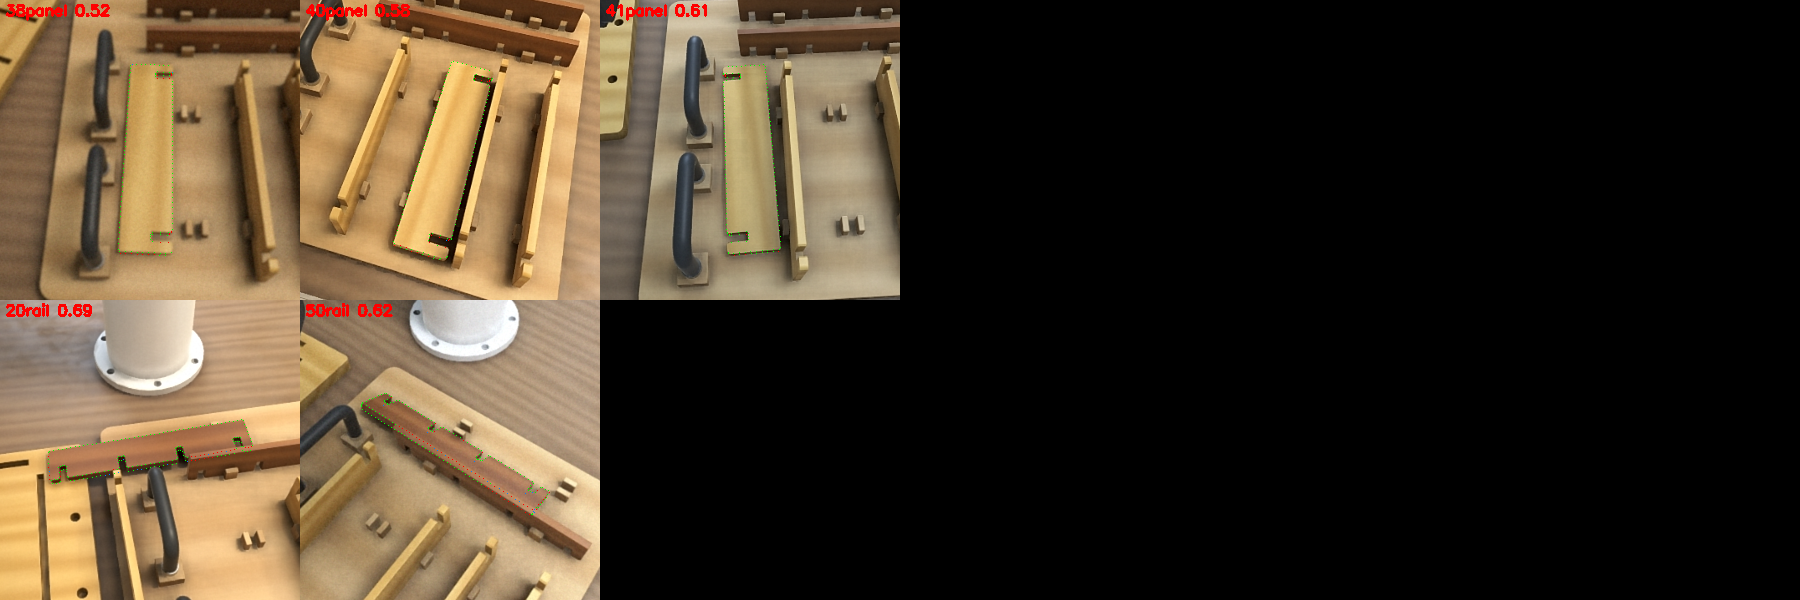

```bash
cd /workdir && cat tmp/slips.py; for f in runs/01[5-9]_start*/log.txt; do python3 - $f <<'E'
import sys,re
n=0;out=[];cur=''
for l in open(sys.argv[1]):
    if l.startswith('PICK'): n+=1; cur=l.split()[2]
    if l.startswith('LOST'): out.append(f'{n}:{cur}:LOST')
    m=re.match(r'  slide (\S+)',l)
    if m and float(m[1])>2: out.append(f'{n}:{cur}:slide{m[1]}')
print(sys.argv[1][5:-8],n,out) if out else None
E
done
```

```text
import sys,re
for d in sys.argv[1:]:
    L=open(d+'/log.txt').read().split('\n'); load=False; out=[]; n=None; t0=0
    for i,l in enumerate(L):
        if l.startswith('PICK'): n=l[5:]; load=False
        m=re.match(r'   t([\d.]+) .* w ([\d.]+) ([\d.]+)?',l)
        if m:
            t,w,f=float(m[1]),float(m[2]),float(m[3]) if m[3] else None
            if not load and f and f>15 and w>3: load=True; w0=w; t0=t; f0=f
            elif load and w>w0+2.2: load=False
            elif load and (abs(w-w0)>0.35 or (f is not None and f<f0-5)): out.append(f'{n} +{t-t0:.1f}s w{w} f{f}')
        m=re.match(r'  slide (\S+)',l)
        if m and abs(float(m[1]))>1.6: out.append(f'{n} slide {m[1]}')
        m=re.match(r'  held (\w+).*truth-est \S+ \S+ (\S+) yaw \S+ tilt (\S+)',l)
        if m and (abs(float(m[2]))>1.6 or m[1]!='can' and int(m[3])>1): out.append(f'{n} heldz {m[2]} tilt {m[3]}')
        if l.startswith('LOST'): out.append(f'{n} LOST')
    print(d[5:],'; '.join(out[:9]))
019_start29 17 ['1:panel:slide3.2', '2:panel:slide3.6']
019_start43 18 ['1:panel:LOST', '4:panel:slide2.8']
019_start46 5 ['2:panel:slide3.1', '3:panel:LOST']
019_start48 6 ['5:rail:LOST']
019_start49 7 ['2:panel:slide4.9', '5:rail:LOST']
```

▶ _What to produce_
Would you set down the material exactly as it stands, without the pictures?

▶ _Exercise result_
```bash
cd /workdir && cat tmp/slips.py; for f in runs/01[5-9]_start*/log.txt; do python3 - $f <<'E'
import sys,re
n=0;out=[];cur=''
for l in open(sys.argv[1]):
    if l.startswith('PICK'): n+=1; cur=l.split()[2]
    if l.startswith('LOST'): out.append(f'{n}:{cur}:LOST')
    m=re.match(r'  slide (\S+)',l)
    if m and float(m[1])>2: out.append(f'{n}:{cur}:slide{m[1]}')
print(sys.argv[1][5:-8],n,out) if out else None
E
done
```

```text
import sys,re
for d in sys.argv[1:]:
    L=open(d+'/log.txt').read().split('\n'); load=False; out=[]; n=None; t0=0
    for i,l in enumerate(L):
        if l.startswith('PICK'): n=l[5:]; load=False
        m=re.match(r'   t([\d.]+) .* w ([\d.]+) ([\d.]+)?',l)
        if m:
            t,w,f=float(m[1]),float(m[2]),float(m[3]) if m[3] else None
            if not load and f and f>15 and w>3: load=True; w0=w; t0=t; f0=f
            elif load and w>w0+2.2: load=False
            elif load and (abs(w-w0)>0.35 or (f is not None and f<f0-5)): out.append(f'{n} +{t-t0:.1f}s w{w} f{f}')
        m=re.match(r'  slide (\S+)',l)
        if m and abs(float(m[1]))>1.6: out.append(f'{n} slide {m[1]}')
        m=re.match(r'  held (\w+).*truth-est \S+ \S+ (\S+) yaw \S+ tilt (\S+)',l)
        if m and (abs(float(m[2]))>1.6 or m[1]!='can' and int(m[3])>1): out.append(f'{n} heldz {m[2]} tilt {m[3]}')
        if l.startswith('LOST'): out.append(f'{n} LOST')
    print(d[5:],'; '.join(out[:9]))
019_start29 17 ['1:panel:slide3.2', '2:panel:slide3.6']
019_start43 18 ['1:panel:LOST', '4:panel:slide2.8']
019_start46 5 ['2:panel:slide3.1', '3:panel:LOST']
019_start48 6 ['5:rail:LOST']
019_start49 7 ['2:panel:slide4.9', '5:rail:LOST']
```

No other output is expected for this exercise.